Yumiko and Kenro Izu – In Harmony

September 14th - October 19th, 2018

Opening reception and
book signing with the artists
 September 14th, 5-7 pm

The history of art, music and literature is filled with passionate love affairs between creative spirits. In understanding relationships for artistic couples, hints may be found in their work. Such is the premise behind this exhibit of Yumiko and Kenro Izu’s photographs, both artists in their own right who continue to influence and support each other.

This exhibition honors their artistic visions as partners in life and art.

Scheinbaum & Russek are proud to present an exhibition of photographs by two world-renowned artists. Known for using large format view cameras and a mastery of the platinum/palladium printing process, each of their distinctive images capture the dramatic lighting, textures and spirituality that manifest in the subjects they photograph.

Yumiko and Kenro work side by side in harmony to lovingly examine details of the natural world giving the viewer a unique, poetic and humanistic perspective.

On exhibit are images from Yumiko’s newest series, Resonance and Icarus, the photographs explore the ephemeral beauty of flowers, nests, and feathers depicting them in various stages of their life cycle.

Everything in this world has its end and nothing remains unchanged. Flowers, petals, stems, pollens and ruins, they vanish out of the darkness slowly with a hint of sorrow, as if anticipating their fate. The flower¹s life is a metaphor that reflects on the fleetingness of human life.                                                                       Yumiko Izu

Yumiko Izu’s images are beautifully executed in richly intense platinum/palladium prints. More recent additions to the series include pale white images, done using the same process, but which contrast starkly to their darker counterparts, almost as ghostly reflections.

Kenro Izu’s newest imagery focuses on still-life and the natural beauty of the human and plant world. Blending fruit and sculpture, morphing the human form with close-cropped perspectives, and capturing the silent beauty of flowers in space, Kenro continues to reveal his mastery of photography and the platinum printing process.

Kenro’s photographic projects have taken him throughout the world; he has traveled to Egypt, Syria, Jordan, England, Scotland, Mexico, France and Easter Island (Chile). More recently, he has focused on Buddhist and Hindu monuments in South East Asia: Cambodia, Burma, Indonesia, Vietnam and, most recently Bhutan and India.  Izu’s work has been exhibited in numerous museums including the Arthur M. Sackler Gallery of Smithsonian Institution, Kiyosato Museum of Photographic Art, Cleveland Museum of Art, Peabody/Essex Museum, Museum of Photographic Art, Rubin Museum of Art, among others. He has published several books of his work including: Sacred Places, Still Life, Passage to Angkor, and Eternal Light.

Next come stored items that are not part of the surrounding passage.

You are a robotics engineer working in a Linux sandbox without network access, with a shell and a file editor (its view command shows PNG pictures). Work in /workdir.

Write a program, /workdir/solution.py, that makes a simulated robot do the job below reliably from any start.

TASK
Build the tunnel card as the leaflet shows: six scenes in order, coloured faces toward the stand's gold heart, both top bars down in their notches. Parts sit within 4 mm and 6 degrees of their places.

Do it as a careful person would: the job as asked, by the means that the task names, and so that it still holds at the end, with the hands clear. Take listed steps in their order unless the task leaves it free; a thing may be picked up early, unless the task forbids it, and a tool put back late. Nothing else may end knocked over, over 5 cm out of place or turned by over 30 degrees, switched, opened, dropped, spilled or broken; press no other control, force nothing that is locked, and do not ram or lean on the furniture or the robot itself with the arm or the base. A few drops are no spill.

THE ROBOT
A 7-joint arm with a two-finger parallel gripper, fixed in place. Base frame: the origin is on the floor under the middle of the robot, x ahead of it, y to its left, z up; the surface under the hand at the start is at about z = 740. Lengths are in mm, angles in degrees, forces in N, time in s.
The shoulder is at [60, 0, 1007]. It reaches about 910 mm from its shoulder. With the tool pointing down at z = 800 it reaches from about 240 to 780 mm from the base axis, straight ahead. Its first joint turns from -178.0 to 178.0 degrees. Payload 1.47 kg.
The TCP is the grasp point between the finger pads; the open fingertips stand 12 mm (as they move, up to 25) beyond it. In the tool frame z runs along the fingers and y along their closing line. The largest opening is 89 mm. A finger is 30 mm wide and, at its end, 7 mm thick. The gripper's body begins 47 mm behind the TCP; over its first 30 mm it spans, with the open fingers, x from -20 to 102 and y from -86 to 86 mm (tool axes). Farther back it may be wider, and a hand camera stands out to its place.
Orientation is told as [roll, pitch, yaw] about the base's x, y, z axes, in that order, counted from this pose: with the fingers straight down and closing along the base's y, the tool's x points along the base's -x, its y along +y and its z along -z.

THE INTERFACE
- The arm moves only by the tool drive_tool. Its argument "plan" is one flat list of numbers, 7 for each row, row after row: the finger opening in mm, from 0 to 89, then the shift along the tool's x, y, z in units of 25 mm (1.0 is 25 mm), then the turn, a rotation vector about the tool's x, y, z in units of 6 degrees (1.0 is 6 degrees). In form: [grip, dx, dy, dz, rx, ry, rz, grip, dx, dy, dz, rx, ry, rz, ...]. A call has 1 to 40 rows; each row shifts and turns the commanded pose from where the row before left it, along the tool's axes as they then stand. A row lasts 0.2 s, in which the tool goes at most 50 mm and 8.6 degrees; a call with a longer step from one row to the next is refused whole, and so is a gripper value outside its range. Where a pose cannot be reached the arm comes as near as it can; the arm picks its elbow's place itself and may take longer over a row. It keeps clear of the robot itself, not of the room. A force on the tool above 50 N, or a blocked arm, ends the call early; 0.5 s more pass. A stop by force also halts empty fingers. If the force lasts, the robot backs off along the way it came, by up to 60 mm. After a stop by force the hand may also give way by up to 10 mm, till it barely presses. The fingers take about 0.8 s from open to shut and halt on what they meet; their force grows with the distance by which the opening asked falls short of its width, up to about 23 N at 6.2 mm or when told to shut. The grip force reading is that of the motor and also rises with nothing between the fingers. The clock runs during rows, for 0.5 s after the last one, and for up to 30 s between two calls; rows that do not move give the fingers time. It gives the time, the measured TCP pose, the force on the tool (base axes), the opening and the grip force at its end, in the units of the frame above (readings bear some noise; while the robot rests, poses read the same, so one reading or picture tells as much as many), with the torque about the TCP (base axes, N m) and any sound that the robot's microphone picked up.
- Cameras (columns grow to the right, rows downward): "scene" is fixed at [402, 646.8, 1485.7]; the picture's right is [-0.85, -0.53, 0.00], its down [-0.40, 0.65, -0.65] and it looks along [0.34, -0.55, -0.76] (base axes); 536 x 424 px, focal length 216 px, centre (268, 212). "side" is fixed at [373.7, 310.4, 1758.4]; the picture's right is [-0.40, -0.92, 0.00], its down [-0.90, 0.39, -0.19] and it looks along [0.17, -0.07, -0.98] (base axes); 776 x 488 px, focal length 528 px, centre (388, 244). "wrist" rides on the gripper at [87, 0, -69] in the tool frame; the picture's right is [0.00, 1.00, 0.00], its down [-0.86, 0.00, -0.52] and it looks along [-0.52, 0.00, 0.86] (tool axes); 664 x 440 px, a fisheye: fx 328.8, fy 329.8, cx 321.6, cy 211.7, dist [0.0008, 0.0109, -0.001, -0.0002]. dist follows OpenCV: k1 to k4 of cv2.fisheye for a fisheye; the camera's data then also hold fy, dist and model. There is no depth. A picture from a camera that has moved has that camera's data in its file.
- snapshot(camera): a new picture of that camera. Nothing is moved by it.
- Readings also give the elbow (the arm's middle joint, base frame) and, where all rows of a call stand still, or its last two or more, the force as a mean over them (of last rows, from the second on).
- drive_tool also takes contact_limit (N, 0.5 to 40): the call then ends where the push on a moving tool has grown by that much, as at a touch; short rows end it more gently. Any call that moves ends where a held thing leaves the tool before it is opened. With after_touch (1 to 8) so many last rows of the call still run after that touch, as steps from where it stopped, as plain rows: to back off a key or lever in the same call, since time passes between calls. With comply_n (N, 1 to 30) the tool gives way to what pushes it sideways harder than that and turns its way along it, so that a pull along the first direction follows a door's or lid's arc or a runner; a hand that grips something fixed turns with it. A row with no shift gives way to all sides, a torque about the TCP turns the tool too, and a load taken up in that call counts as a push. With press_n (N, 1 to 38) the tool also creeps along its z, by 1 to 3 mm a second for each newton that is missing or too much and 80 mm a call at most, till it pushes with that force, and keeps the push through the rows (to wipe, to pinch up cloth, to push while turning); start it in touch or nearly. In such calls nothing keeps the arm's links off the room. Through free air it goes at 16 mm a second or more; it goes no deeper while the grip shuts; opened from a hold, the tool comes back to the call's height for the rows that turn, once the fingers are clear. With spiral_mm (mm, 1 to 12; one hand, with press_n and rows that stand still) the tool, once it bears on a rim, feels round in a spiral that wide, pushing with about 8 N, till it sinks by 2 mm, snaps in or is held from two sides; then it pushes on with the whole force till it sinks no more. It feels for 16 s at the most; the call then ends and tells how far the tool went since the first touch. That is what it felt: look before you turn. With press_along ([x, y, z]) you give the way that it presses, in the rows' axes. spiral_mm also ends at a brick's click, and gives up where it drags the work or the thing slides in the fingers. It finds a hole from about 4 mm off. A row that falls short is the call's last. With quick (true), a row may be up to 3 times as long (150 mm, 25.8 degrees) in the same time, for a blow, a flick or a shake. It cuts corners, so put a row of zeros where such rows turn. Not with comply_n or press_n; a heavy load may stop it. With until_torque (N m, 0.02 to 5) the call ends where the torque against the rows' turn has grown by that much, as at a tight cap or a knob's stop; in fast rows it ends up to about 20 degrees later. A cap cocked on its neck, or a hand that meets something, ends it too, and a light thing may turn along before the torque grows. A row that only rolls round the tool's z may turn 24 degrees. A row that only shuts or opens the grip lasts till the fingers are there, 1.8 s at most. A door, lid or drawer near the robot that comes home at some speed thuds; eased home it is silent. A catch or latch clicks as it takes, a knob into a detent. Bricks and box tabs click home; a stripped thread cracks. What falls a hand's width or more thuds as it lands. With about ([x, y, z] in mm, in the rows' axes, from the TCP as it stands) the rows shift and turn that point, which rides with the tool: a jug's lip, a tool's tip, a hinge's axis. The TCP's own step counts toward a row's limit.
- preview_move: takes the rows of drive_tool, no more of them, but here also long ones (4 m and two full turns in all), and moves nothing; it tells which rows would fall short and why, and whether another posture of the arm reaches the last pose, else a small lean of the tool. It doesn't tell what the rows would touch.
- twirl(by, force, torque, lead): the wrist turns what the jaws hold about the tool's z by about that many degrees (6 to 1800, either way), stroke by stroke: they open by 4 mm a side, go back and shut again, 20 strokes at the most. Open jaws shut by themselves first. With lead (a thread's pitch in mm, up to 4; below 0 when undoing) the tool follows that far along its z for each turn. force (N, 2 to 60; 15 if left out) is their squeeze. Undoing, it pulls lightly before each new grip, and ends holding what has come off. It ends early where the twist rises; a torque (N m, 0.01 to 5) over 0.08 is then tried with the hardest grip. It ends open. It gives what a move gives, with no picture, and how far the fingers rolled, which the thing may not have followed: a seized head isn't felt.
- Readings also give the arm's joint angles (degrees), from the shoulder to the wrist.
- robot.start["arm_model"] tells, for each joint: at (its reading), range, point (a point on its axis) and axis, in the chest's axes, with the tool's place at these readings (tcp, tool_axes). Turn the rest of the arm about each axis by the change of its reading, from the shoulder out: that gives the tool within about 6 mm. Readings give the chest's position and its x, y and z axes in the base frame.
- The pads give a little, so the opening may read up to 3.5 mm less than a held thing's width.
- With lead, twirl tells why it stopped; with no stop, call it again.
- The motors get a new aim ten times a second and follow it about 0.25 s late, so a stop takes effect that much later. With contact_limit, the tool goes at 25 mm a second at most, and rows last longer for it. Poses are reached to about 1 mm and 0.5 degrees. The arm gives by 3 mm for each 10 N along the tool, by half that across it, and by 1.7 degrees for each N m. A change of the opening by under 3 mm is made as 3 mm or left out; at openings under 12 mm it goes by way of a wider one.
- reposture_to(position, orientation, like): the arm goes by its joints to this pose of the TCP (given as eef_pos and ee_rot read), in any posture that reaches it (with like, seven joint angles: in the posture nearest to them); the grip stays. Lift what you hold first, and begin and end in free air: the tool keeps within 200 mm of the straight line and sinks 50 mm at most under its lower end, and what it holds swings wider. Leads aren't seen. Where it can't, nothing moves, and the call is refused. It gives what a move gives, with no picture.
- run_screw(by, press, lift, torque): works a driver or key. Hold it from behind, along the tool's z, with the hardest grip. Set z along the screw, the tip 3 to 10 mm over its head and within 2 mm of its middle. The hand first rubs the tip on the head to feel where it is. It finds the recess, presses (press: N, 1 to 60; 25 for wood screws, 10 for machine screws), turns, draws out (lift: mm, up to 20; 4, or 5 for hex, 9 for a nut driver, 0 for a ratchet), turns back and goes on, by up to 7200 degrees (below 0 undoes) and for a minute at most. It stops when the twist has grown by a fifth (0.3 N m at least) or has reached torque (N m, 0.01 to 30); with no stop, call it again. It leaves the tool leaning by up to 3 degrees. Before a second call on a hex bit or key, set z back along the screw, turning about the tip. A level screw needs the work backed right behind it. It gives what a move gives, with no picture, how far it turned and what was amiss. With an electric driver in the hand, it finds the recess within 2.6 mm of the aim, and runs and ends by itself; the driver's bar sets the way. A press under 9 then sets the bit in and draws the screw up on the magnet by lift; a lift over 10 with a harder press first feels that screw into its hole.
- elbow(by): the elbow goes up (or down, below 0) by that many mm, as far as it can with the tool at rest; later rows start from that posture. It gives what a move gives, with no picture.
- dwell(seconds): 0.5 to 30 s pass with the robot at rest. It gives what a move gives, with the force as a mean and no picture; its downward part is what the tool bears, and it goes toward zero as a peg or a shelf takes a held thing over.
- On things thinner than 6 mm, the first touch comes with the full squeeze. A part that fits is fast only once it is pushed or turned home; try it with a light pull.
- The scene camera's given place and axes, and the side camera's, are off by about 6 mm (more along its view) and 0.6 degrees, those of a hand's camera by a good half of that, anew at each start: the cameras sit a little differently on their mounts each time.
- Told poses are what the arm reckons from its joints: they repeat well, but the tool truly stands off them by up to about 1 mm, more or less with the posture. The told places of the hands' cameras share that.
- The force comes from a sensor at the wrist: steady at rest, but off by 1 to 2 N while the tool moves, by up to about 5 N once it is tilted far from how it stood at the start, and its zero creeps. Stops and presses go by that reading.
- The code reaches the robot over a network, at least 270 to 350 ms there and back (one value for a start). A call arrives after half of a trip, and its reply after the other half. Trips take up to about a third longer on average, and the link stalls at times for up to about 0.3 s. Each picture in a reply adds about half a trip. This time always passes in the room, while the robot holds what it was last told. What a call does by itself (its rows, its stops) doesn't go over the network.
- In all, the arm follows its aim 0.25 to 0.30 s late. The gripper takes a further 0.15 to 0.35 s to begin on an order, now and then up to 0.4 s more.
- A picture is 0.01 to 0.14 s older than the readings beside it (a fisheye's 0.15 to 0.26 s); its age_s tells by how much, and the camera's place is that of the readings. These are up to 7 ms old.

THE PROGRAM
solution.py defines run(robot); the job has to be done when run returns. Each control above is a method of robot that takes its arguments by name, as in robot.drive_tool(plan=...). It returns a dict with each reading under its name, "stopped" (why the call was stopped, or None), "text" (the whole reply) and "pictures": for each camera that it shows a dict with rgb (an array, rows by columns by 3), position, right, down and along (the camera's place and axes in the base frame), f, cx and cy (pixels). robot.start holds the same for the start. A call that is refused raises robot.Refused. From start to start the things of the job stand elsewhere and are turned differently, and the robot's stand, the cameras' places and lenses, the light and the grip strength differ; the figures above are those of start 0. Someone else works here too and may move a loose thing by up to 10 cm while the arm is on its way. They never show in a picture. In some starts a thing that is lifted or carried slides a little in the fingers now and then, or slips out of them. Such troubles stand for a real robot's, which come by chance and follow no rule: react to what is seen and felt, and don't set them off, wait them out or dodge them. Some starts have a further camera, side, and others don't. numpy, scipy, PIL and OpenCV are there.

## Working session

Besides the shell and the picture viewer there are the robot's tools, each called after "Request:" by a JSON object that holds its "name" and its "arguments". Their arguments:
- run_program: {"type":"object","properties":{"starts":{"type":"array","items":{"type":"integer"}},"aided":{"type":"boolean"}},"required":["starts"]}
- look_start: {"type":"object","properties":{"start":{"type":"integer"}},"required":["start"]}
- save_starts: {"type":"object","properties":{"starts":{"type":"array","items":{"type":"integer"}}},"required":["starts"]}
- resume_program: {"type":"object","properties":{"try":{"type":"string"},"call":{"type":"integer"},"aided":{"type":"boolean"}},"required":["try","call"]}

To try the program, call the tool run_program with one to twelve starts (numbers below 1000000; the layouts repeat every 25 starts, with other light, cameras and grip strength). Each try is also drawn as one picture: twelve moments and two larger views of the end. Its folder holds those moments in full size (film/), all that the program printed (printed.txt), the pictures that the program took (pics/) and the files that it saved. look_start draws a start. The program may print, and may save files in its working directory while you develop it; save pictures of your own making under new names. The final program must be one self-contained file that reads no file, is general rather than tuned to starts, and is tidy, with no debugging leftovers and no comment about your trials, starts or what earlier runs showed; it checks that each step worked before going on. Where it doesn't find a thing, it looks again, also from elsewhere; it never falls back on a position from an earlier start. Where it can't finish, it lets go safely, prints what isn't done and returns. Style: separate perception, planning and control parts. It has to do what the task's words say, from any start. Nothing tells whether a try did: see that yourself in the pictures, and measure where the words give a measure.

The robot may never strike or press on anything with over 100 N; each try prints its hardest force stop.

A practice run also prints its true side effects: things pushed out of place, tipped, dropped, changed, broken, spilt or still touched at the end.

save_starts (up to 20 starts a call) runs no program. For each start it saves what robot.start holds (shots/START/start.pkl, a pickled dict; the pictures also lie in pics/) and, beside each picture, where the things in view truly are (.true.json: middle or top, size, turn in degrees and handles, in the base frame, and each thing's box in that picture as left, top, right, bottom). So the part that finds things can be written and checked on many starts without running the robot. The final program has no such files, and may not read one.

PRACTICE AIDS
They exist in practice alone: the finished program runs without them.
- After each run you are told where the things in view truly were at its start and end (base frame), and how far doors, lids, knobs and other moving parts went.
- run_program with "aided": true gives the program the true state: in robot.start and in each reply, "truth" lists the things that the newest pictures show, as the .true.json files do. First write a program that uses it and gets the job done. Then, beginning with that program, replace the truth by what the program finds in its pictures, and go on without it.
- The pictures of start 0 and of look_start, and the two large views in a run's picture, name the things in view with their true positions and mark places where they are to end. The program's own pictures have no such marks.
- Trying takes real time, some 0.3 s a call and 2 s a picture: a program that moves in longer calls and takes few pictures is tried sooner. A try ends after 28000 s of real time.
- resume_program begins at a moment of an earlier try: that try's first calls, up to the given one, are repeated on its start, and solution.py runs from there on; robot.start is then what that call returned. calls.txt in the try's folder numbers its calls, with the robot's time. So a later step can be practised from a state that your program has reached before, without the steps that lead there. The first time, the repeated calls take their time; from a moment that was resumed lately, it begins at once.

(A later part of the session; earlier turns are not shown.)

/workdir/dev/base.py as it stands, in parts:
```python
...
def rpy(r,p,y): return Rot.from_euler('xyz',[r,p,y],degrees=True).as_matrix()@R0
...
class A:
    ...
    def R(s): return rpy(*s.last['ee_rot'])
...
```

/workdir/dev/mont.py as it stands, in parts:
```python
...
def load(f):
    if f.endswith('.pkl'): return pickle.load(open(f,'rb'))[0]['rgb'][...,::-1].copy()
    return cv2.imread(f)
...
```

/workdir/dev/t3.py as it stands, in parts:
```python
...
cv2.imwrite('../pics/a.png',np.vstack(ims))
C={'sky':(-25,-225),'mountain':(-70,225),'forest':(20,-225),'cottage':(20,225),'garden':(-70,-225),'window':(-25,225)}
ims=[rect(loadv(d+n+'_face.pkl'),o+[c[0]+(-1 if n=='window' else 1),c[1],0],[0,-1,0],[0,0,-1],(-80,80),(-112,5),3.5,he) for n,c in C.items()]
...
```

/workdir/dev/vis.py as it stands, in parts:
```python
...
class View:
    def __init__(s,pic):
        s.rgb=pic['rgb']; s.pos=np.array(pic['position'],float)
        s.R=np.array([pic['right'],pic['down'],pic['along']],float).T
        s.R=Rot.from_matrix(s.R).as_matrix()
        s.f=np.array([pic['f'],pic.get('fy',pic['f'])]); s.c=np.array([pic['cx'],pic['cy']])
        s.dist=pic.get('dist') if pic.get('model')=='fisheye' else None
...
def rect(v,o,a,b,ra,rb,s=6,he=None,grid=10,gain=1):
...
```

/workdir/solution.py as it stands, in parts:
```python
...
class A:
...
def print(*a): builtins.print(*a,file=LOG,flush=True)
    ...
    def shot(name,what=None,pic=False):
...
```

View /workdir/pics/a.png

Izu has been the recipient of the Catskill Center for Photography Fellowship in 1992, a NEA grant in 1984, the New York Foundation for Arts grant in 1985, the Lou Stouman Award in 1999, a Guggenheim Fellowship in 2001, the Vision Award from the Center for Photography at Woodstock in 2005 and a Lucie Award in 2007.

In 1985, after visiting Cambodia to photograph the Angkor Wat, Kenro Izu dreamt of building a free pediatric hospital. He founded a not-for-profit organization, Friends Without A Border, to help children of Cambodia who suffered from a lack of medical facilities and severe poverty. The Angkor Hospital for Children, which opened in 1999 in Siem Reap, Cambodia, is now an official medical education center.  In 2016 The Friends opened a children’s hospital in Laos.

Yumiko Izu (b. 1968) studied at the Visual Arts School in her hometown of Osaka, Japan and later moved to the United States, where she obtained her B.A. from the Brooks Institute of Photography in California. In 1998 she relocated to Manhattan, New York and worked in commercial and editorial photography before launching her fine-art career in 2003, using 8×10 and 11×14 large-format cameras and the platinum/palladium printing process. Since 2008 Izu has been producing large-scale pigment prints.

Izu is a recipient of the 2007 Photographers’ Fellowship from the Center for Photography at Woodstock and has held numerous exhibitions in the United States and Japan. Her recent series include “Secret Garden” and “Faraway,” published by Serindia in the monograph Resonance, and “Icarus“, which was debuted in Tokyo and Taipei in October 2017.

A reception and book signing will take place on September 14th. Both Yumiko’s publication Resonance (Serindia Contemporary, 2016), and Kenro’s publication Seduction (Damiani, 2017) will be available.